For some, the greatest value in an agreement lies in the prospect of an end, or at least a moderation, of Iran’s 3½ decades of militant hostility to the West and established international institutions, and an opportunity to draw Iran into an effort to stabilize the Middle East. Having both served in government during a period of American-Iranian strategic alignment and experienced its benefits for both countries as well as the Middle East, we would greatly welcome such an outcome. Iran is a significant national state with a historic culture, a fierce national identity, and a relatively youthful, educated population; its re-emergence as a partner would be a consequential event.

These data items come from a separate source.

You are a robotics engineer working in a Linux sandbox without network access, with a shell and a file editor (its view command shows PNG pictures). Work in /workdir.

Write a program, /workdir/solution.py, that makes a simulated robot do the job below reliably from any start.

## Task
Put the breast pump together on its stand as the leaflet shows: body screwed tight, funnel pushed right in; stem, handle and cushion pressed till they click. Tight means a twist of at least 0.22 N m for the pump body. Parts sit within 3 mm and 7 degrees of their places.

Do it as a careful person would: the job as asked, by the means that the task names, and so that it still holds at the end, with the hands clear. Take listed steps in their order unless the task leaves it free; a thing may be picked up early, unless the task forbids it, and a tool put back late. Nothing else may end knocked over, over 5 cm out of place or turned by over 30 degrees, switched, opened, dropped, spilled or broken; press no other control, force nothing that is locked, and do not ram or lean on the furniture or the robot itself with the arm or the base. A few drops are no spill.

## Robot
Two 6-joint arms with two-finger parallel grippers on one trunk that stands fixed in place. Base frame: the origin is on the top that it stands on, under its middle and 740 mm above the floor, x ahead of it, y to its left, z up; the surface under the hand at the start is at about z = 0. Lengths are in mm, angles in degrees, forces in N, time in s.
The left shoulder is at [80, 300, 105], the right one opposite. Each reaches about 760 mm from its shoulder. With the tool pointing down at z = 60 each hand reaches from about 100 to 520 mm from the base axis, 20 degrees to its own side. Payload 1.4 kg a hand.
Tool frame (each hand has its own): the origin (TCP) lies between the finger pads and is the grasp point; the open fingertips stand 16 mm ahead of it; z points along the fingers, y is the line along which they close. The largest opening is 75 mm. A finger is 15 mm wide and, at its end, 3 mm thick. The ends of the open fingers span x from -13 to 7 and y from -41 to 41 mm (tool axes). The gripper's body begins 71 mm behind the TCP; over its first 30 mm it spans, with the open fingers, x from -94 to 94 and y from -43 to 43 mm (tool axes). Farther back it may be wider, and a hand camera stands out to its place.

But partnership in what task? Cooperation is not an exercise in good feeling; it presupposes congruent definitions of stability. There exists no current evidence that Iran and the U.S. are remotely near such an understanding. Even while combating common enemies, such as ISIS, Iran has declined to embrace common objectives. Iran’s representatives (including its Supreme Leader) continue to profess a revolutionary anti-Western concept of international order; domestically, some senior Iranians describe nuclear negotiations as a form of jihad by other means.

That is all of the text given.